Montana’s Indian Wars can mostly be condensed into three major arenas: The Blackfeet Wars of northwestern Montana, the Nez Perce’s 1,170-mile march from eastern Oregon to 40 miles from Canada, and the well-chronicled Sioux/Northern Cheyenne battles led by chiefs Sitting Bull, Crazy Horse, Dull Knife, Two Moons and others against the likes of Custer, Miles, Howard, Terry and fellow cavalry leaders whose names now are fixtures in eastern Montana maps as towns, parks and other landmarks.

Some, such as Little Bighorn and the Battle of the Big Hole (Nez Perce) site near Wisdom, are tourist-beckoning areas operated by the Park Service. Visitors can easily spend hours wandering those landscapes, picturing where the soldiers and warriors stood – and fell.

Others, including Rosebud Battlefield State Park near Busby and Bear Paw Battlefield south of Chinook, have far fewer amenities while still offering gripping snapshots of frontier history through trails and markers in country that remains largely unchanged.

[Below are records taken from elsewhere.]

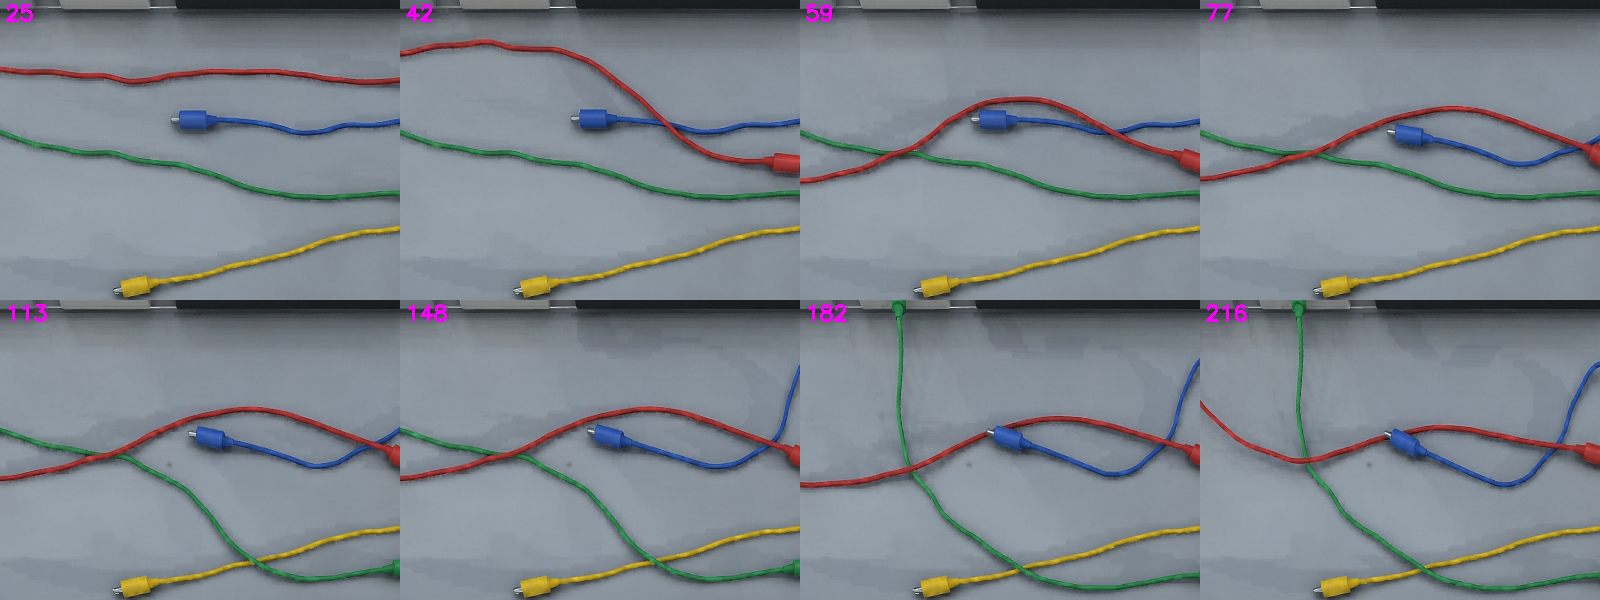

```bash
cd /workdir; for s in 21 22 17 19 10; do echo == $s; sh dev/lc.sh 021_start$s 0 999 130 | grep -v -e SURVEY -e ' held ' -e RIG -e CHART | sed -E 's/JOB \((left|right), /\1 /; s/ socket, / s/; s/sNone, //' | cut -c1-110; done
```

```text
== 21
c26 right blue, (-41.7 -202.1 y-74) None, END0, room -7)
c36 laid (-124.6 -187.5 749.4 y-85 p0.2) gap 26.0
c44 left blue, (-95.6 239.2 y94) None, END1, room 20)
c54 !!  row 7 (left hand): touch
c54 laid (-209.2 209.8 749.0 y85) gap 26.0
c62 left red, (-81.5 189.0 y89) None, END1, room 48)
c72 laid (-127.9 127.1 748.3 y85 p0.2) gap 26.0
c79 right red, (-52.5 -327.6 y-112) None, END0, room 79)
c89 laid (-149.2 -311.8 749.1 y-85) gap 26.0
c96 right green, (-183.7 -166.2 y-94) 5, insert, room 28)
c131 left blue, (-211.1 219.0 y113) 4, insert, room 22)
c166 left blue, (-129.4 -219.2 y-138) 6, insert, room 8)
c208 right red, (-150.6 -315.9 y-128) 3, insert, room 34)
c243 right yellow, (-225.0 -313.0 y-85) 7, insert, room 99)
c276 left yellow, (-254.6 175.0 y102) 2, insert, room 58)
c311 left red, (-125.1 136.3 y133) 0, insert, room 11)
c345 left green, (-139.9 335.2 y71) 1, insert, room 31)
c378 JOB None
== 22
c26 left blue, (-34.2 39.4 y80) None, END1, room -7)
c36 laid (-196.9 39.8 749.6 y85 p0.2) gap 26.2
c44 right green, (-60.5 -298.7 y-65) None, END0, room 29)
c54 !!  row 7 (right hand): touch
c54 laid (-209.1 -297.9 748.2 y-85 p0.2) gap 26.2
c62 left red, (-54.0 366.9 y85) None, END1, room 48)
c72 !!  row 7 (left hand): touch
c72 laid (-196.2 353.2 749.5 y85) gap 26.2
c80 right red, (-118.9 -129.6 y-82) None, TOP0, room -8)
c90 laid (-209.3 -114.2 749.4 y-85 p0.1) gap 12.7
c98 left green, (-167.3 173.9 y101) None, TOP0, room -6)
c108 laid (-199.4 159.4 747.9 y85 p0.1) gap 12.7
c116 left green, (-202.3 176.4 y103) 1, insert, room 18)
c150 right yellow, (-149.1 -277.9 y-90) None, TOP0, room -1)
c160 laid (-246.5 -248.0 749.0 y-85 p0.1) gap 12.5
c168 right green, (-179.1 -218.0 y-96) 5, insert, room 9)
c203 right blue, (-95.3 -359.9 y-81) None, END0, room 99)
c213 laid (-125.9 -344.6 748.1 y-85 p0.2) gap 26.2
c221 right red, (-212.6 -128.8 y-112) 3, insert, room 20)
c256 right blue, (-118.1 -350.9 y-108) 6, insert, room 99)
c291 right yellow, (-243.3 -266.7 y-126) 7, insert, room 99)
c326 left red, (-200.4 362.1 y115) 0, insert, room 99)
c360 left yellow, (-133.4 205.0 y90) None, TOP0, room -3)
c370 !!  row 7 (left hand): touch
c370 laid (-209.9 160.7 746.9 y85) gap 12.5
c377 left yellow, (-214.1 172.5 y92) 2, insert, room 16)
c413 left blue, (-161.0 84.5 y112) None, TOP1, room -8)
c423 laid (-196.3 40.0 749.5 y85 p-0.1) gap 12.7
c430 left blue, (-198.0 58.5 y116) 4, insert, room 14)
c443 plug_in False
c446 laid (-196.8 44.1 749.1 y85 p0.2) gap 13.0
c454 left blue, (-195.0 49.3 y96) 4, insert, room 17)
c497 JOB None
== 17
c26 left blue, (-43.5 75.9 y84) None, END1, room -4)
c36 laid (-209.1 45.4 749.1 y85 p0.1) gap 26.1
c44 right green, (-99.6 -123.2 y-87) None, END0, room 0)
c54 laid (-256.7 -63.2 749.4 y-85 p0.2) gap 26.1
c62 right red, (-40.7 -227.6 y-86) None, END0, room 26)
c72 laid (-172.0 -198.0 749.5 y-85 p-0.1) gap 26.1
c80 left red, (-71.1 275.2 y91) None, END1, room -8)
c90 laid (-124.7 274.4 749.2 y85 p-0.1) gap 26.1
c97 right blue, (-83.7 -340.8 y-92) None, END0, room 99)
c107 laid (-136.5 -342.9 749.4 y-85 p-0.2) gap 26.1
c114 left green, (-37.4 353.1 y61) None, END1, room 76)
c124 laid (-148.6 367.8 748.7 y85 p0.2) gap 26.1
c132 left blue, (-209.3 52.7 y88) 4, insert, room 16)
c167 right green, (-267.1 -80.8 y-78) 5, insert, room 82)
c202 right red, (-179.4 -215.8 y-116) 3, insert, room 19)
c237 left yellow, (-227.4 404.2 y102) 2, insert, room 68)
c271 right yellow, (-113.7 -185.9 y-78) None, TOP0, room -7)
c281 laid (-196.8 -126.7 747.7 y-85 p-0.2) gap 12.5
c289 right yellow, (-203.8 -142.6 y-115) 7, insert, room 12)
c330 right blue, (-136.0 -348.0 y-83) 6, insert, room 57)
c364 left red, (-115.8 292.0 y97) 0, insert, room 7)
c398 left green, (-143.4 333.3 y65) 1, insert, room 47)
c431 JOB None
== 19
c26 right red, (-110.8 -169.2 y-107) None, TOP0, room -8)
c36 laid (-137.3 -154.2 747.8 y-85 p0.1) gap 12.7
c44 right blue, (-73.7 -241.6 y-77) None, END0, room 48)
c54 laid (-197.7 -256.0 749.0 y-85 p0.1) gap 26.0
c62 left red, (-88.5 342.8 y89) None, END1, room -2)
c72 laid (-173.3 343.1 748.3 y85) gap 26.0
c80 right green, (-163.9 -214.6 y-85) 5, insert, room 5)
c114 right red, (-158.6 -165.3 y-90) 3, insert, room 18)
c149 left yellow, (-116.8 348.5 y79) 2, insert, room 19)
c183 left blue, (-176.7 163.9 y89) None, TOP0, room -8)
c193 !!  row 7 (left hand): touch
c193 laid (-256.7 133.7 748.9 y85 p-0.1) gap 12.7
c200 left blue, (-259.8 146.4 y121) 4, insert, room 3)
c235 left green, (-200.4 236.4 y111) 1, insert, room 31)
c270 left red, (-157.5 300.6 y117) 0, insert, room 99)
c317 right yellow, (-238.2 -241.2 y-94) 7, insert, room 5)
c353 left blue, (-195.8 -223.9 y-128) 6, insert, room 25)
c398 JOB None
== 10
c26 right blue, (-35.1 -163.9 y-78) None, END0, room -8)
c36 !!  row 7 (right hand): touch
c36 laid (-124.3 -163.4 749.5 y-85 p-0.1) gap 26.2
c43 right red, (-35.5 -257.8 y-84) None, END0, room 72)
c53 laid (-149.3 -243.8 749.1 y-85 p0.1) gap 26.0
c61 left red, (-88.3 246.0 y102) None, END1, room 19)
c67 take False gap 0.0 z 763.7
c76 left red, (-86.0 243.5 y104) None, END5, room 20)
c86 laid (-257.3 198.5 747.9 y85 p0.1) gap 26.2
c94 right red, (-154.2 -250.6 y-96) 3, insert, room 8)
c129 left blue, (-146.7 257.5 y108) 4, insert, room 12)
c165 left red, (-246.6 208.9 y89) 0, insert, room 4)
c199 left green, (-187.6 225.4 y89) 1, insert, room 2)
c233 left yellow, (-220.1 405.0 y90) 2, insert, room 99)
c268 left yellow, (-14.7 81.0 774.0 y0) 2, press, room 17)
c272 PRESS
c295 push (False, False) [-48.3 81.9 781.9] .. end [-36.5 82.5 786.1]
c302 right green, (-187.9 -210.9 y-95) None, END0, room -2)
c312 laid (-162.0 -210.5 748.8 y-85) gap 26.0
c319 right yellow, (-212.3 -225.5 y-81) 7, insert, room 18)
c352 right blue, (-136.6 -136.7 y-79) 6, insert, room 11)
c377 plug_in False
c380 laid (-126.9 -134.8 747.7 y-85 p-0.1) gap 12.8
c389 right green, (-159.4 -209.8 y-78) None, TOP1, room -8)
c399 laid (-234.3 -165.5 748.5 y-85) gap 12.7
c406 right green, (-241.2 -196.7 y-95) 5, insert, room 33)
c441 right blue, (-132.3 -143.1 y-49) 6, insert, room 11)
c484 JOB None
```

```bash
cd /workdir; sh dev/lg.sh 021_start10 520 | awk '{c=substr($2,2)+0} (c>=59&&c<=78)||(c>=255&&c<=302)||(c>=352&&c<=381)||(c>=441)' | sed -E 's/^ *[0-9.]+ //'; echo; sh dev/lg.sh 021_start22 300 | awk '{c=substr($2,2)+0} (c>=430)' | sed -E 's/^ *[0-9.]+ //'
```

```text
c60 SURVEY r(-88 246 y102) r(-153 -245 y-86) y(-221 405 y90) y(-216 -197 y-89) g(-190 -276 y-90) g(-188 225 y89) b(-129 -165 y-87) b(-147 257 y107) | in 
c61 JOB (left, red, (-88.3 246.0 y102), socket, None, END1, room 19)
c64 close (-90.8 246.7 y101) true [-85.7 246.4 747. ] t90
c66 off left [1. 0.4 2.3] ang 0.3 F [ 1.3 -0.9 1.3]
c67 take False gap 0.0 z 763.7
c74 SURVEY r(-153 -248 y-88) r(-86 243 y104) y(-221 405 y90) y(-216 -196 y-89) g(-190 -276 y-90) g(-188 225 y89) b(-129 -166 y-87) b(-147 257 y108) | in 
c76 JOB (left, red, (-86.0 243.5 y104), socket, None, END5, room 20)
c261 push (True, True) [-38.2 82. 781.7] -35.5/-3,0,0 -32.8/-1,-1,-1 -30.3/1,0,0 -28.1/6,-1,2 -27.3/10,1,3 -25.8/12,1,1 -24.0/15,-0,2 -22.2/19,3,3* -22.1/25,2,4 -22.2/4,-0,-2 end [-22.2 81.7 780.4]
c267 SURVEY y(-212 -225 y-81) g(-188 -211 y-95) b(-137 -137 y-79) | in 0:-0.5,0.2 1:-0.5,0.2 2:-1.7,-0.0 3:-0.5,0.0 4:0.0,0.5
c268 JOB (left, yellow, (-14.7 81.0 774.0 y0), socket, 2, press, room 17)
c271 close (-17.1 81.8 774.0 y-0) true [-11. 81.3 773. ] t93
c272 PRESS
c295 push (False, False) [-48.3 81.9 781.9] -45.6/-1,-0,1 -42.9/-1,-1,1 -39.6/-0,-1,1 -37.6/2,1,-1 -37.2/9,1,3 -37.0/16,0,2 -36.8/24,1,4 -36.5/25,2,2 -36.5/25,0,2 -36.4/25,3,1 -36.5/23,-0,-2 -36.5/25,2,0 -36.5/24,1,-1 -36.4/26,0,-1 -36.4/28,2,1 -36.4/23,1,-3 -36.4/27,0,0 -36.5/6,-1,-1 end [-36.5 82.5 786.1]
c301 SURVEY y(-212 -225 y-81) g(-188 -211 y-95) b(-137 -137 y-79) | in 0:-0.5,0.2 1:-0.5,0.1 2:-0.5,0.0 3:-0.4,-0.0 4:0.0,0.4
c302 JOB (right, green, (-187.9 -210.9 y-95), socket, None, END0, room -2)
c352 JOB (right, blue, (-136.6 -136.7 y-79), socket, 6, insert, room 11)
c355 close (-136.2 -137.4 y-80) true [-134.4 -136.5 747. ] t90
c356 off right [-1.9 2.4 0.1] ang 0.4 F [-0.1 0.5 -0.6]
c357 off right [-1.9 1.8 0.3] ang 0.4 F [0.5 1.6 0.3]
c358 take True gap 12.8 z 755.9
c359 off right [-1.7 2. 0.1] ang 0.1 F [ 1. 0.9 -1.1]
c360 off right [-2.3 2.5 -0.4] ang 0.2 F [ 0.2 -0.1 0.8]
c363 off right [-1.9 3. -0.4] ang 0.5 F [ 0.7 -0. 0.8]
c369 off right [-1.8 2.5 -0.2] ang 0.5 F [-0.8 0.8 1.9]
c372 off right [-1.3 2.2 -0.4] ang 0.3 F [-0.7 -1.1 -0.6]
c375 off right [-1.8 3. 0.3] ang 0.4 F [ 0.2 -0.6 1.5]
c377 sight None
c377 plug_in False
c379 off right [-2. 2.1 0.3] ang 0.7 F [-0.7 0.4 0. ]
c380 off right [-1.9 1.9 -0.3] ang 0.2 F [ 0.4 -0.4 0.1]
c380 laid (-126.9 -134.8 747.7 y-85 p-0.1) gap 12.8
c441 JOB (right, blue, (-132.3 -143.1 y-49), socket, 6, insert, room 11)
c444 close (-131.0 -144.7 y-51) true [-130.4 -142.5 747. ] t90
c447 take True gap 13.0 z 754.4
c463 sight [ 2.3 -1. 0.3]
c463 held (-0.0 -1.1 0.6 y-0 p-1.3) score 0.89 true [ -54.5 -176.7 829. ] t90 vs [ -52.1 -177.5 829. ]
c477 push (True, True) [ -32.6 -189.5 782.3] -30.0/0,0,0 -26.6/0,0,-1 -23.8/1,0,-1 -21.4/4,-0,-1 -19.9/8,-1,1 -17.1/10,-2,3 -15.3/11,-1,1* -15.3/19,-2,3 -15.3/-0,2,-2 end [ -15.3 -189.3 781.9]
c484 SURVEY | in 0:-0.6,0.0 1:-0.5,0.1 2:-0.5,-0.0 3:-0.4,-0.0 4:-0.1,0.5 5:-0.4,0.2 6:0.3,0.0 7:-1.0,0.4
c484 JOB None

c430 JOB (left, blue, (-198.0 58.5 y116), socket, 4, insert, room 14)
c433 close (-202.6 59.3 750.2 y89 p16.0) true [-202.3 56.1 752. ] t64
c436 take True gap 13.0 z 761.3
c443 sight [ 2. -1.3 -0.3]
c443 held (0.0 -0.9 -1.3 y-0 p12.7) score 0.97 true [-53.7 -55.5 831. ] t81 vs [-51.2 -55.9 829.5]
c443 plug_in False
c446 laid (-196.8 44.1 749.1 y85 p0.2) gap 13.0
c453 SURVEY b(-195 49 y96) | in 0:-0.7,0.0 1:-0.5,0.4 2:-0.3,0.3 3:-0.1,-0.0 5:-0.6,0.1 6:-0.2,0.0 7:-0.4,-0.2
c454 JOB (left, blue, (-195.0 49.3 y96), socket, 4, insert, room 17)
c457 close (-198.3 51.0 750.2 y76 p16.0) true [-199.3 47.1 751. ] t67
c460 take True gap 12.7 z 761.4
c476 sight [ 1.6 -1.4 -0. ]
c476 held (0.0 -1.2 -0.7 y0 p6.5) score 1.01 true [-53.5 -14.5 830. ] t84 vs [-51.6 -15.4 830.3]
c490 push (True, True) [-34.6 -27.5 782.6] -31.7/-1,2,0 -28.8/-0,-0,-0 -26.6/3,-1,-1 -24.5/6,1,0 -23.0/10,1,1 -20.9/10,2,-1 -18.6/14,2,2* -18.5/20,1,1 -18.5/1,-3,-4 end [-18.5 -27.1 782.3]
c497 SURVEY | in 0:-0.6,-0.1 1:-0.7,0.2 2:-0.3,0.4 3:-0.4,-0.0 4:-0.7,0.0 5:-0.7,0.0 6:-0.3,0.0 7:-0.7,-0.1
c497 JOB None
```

In most cases, skirmishes are all but lost to the dustbin of history, their memories kept alive only by lonely stone plaques and markers -- or nothing at all -- on private lands where only the owner's care maintains the landscape's integrity.

At least a half-dozen Sioux, Northern Cheyenne and Crow battlefields of varying renown are within a tomahawk's throw of the state’s so-called “Warrior Trail” – U.S. Highway 212 from Crow Agency through Busby, Lame Deer and Ashland to the state’s southeast corner at Broadus. Ironically, the battle signifying the end of the Great Sioux War of 1876, at Wolf Mountain (or Belly Butte), is marked only by a sign creaking in the wind and a stone National Historic Landmark behind a barbed-wire fence along a remote, dusty backroad.

In each case, if you tread lightly and listen as the wind rustles through the grass and sage, you can almost hear bullets flying, warriors and soldiers shouting, and the wailing of Indian women and children as they flee in their final gasps of freedom.